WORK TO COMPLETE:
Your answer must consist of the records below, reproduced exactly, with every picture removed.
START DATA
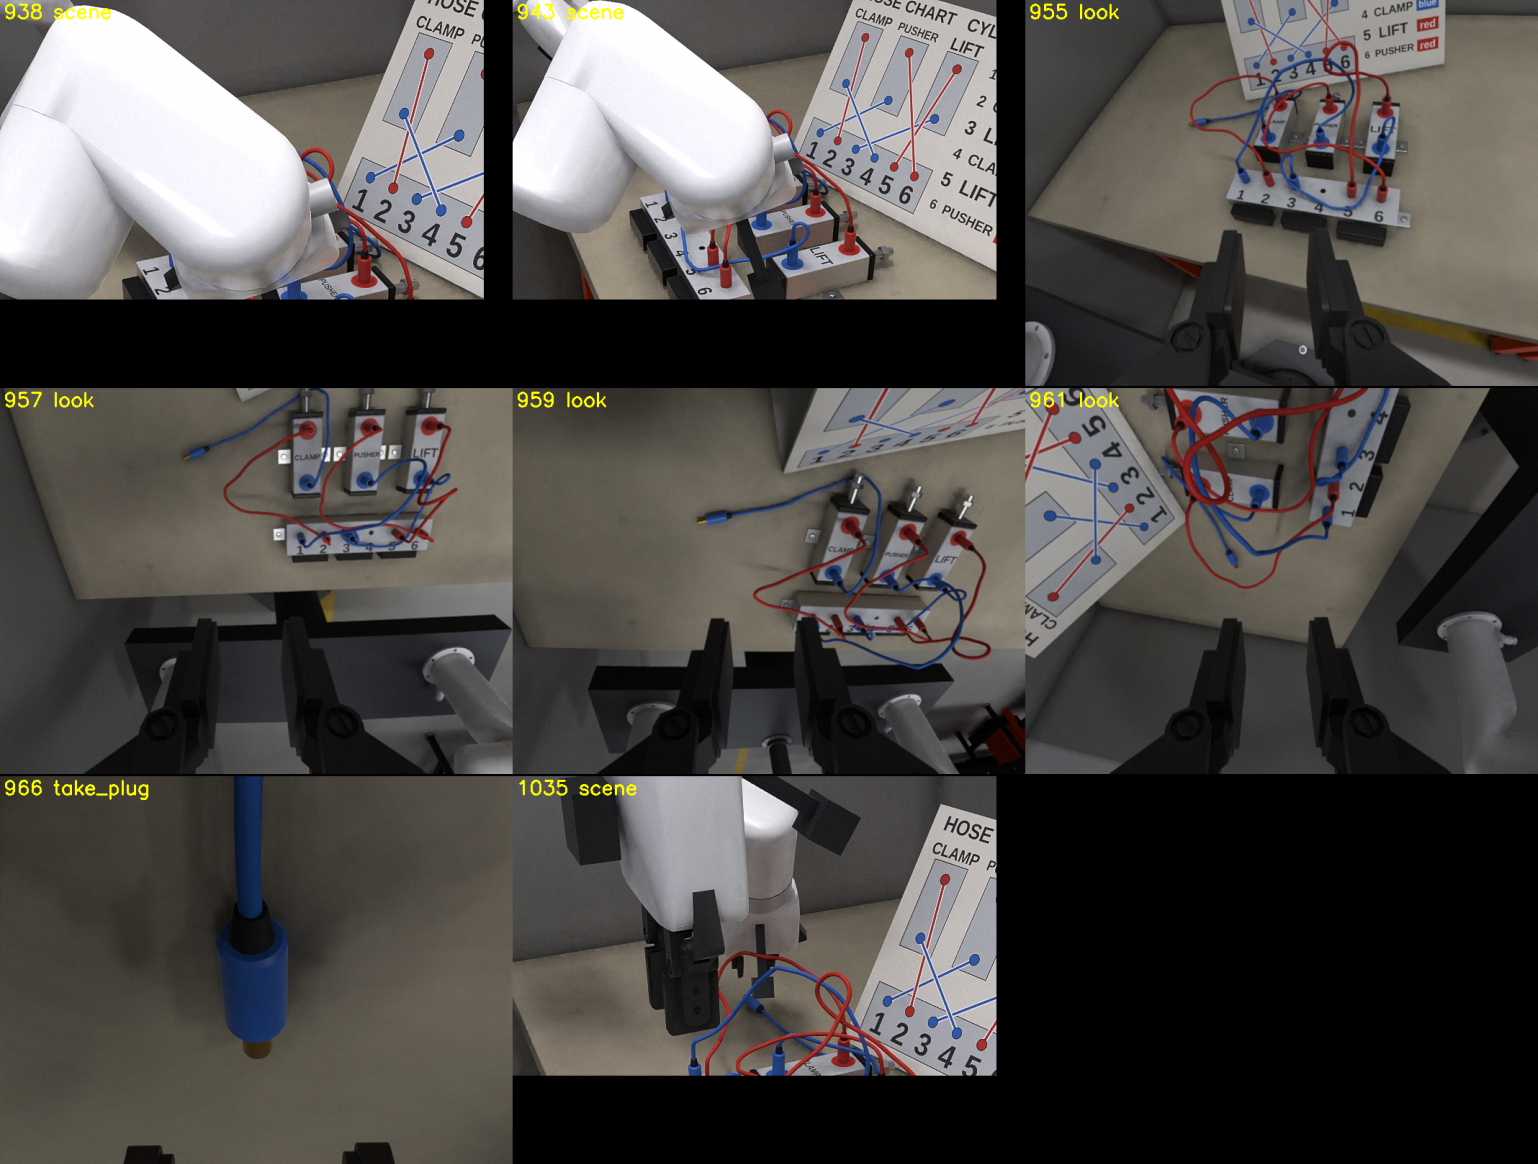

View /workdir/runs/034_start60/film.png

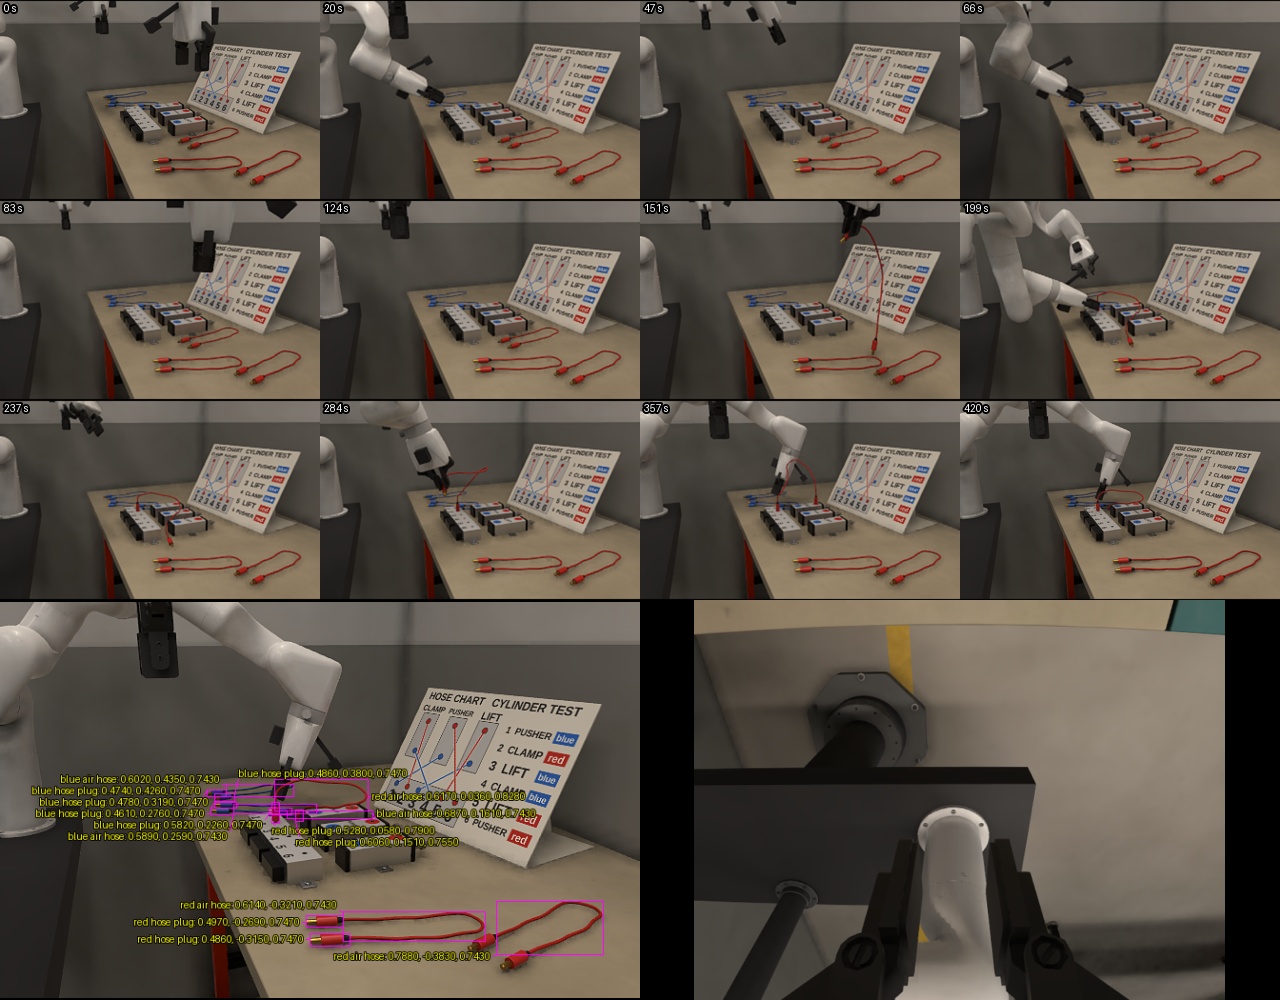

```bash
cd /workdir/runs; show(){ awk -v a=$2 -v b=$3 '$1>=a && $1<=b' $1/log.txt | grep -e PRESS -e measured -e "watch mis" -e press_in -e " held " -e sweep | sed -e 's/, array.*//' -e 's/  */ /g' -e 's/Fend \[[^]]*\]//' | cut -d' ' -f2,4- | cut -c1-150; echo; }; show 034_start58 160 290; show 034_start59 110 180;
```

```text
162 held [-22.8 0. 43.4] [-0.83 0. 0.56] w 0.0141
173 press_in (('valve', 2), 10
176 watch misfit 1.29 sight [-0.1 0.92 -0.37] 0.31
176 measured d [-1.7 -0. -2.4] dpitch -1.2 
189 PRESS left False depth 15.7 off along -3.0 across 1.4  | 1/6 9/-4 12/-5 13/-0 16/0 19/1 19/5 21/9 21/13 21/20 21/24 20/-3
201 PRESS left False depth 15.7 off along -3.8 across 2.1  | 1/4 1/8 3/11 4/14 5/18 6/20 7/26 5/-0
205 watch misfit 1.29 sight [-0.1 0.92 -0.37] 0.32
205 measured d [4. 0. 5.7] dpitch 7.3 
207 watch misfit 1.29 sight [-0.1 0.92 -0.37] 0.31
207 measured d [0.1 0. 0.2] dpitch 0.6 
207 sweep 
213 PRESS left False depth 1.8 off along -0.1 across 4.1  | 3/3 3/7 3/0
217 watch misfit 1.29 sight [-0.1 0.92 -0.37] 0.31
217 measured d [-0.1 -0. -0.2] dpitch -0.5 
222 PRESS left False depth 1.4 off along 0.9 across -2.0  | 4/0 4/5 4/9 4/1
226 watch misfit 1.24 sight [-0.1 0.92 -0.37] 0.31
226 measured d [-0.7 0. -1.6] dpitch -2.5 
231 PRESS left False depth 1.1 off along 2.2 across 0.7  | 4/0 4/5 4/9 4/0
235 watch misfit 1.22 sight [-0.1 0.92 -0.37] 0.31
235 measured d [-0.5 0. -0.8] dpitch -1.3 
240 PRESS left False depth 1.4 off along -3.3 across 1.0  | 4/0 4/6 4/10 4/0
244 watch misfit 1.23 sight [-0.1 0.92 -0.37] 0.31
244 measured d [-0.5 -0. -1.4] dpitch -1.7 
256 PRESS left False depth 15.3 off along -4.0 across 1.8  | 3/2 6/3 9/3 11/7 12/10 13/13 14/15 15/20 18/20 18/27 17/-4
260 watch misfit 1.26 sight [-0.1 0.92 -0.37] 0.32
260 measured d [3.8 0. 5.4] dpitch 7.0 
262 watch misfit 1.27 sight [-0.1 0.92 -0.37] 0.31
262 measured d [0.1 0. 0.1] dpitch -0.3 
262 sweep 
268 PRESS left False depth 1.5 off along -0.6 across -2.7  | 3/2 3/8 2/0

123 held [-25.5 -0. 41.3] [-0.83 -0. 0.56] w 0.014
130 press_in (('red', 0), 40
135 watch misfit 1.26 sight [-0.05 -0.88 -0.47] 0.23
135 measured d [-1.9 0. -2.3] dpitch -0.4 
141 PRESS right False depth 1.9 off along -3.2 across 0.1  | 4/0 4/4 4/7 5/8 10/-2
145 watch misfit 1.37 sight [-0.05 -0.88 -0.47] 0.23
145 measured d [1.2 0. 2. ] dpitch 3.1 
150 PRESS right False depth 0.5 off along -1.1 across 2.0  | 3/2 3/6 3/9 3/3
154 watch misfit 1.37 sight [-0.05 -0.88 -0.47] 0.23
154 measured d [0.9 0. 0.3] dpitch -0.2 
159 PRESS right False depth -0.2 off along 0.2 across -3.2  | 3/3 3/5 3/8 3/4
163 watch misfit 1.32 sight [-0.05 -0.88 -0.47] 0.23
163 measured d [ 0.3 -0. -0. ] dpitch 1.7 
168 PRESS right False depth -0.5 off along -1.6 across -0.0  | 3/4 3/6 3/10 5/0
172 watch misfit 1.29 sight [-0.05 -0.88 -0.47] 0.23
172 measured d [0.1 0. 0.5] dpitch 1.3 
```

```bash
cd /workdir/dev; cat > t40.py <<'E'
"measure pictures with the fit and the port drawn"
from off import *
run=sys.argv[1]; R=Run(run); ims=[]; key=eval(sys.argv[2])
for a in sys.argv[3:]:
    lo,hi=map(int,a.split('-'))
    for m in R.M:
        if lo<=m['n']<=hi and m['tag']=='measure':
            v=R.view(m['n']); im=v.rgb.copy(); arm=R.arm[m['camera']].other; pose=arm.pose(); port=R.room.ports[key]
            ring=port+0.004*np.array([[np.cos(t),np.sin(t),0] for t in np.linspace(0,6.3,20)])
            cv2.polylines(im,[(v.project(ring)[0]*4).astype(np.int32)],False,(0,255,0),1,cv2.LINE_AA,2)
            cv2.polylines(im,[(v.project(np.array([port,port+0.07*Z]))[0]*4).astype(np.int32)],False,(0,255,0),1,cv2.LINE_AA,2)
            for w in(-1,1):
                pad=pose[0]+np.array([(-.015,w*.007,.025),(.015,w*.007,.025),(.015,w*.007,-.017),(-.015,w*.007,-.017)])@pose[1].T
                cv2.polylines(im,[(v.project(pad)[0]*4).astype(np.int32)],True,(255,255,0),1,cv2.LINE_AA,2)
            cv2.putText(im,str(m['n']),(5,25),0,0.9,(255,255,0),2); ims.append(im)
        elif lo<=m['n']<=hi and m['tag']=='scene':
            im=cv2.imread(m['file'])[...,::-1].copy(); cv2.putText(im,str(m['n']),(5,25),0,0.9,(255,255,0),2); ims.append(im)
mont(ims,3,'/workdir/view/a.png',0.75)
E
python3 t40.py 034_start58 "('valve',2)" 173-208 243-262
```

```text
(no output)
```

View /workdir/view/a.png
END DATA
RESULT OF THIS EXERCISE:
View /workdir/runs/034_start60/film.png


```bash
cd /workdir/runs; show(){ awk -v a=$2 -v b=$3 '$1>=a && $1<=b' $1/log.txt | grep -e PRESS -e measured -e "watch mis" -e press_in -e " held " -e sweep | sed -e 's/, array.*//' -e 's/  */ /g' -e 's/Fend \[[^]]*\]//' | cut -d' ' -f2,4- | cut -c1-150; echo; }; show 034_start58 160 290; show 034_start59 110 180;
```

```text
162 held [-22.8 0. 43.4] [-0.83 0. 0.56] w 0.0141
173 press_in (('valve', 2), 10
176 watch misfit 1.29 sight [-0.1 0.92 -0.37] 0.31
176 measured d [-1.7 -0. -2.4] dpitch -1.2 
189 PRESS left False depth 15.7 off along -3.0 across 1.4  | 1/6 9/-4 12/-5 13/-0 16/0 19/1 19/5 21/9 21/13 21/20 21/24 20/-3
201 PRESS left False depth 15.7 off along -3.8 across 2.1  | 1/4 1/8 3/11 4/14 5/18 6/20 7/26 5/-0
205 watch misfit 1.29 sight [-0.1 0.92 -0.37] 0.32
205 measured d [4. 0. 5.7] dpitch 7.3 
207 watch misfit 1.29 sight [-0.1 0.92 -0.37] 0.31
207 measured d [0.1 0. 0.2] dpitch 0.6 
207 sweep 
213 PRESS left False depth 1.8 off along -0.1 across 4.1  | 3/3 3/7 3/0
217 watch misfit 1.29 sight [-0.1 0.92 -0.37] 0.31
217 measured d [-0.1 -0. -0.2] dpitch -0.5 
222 PRESS left False depth 1.4 off along 0.9 across -2.0  | 4/0 4/5 4/9 4/1
226 watch misfit 1.24 sight [-0.1 0.92 -0.37] 0.31
226 measured d [-0.7 0. -1.6] dpitch -2.5 
231 PRESS left False depth 1.1 off along 2.2 across 0.7  | 4/0 4/5 4/9 4/0
235 watch misfit 1.22 sight [-0.1 0.92 -0.37] 0.31
235 measured d [-0.5 0. -0.8] dpitch -1.3 
240 PRESS left False depth 1.4 off along -3.3 across 1.0  | 4/0 4/6 4/10 4/0
244 watch misfit 1.23 sight [-0.1 0.92 -0.37] 0.31
244 measured d [-0.5 -0. -1.4] dpitch -1.7 
256 PRESS left False depth 15.3 off along -4.0 across 1.8  | 3/2 6/3 9/3 11/7 12/10 13/13 14/15 15/20 18/20 18/27 17/-4
260 watch misfit 1.26 sight [-0.1 0.92 -0.37] 0.32
260 measured d [3.8 0. 5.4] dpitch 7.0 
262 watch misfit 1.27 sight [-0.1 0.92 -0.37] 0.31
262 measured d [0.1 0. 0.1] dpitch -0.3 
262 sweep 
268 PRESS left False depth 1.5 off along -0.6 across -2.7  | 3/2 3/8 2/0

123 held [-25.5 -0. 41.3] [-0.83 -0. 0.56] w 0.014
130 press_in (('red', 0), 40
135 watch misfit 1.26 sight [-0.05 -0.88 -0.47] 0.23
135 measured d [-1.9 0. -2.3] dpitch -0.4 
141 PRESS right False depth 1.9 off along -3.2 across 0.1  | 4/0 4/4 4/7 5/8 10/-2
145 watch misfit 1.37 sight [-0.05 -0.88 -0.47] 0.23
145 measured d [1.2 0. 2. ] dpitch 3.1 
150 PRESS right False depth 0.5 off along -1.1 across 2.0  | 3/2 3/6 3/9 3/3
154 watch misfit 1.37 sight [-0.05 -0.88 -0.47] 0.23
154 measured d [0.9 0. 0.3] dpitch -0.2 
159 PRESS right False depth -0.2 off along 0.2 across -3.2  | 3/3 3/5 3/8 3/4
163 watch misfit 1.32 sight [-0.05 -0.88 -0.47] 0.23
163 measured d [ 0.3 -0. -0. ] dpitch 1.7 
168 PRESS right False depth -0.5 off along -1.6 across -0.0  | 3/4 3/6 3/10 5/0
172 watch misfit 1.29 sight [-0.05 -0.88 -0.47] 0.23
172 measured d [0.1 0. 0.5] dpitch 1.3 
```

```bash
cd /workdir/dev; cat > t40.py <<'E'
"measure pictures with the fit and the port drawn"
from off import *
run=sys.argv[1]; R=Run(run); ims=[]; key=eval(sys.argv[2])
for a in sys.argv[3:]:
    lo,hi=map(int,a.split('-'))
    for m in R.M:
        if lo<=m['n']<=hi and m['tag']=='measure':
            v=R.view(m['n']); im=v.rgb.copy(); arm=R.arm[m['camera']].other; pose=arm.pose(); port=R.room.ports[key]
            ring=port+0.004*np.array([[np.cos(t),np.sin(t),0] for t in np.linspace(0,6.3,20)])
            cv2.polylines(im,[(v.project(ring)[0]*4).astype(np.int32)],False,(0,255,0),1,cv2.LINE_AA,2)
            cv2.polylines(im,[(v.project(np.array([port,port+0.07*Z]))[0]*4).astype(np.int32)],False,(0,255,0),1,cv2.LINE_AA,2)
            for w in(-1,1):
                pad=pose[0]+np.array([(-.015,w*.007,.025),(.015,w*.007,.025),(.015,w*.007,-.017),(-.015,w*.007,-.017)])@pose[1].T
                cv2.polylines(im,[(v.project(pad)[0]*4).astype(np.int32)],True,(255,255,0),1,cv2.LINE_AA,2)
            cv2.putText(im,str(m['n']),(5,25),0,0.9,(255,255,0),2); ims.append(im)
        elif lo<=m['n']<=hi and m['tag']=='scene':
            im=cv2.imread(m['file'])[...,::-1].copy(); cv2.putText(im,str(m['n']),(5,25),0,0.9,(255,255,0),2); ims.append(im)
mont(ims,3,'/workdir/view/a.png',0.75)
E
python3 t40.py 034_start58 "('valve',2)" 173-208 243-262
```

```text
(no output)
```

View /workdir/view/a.png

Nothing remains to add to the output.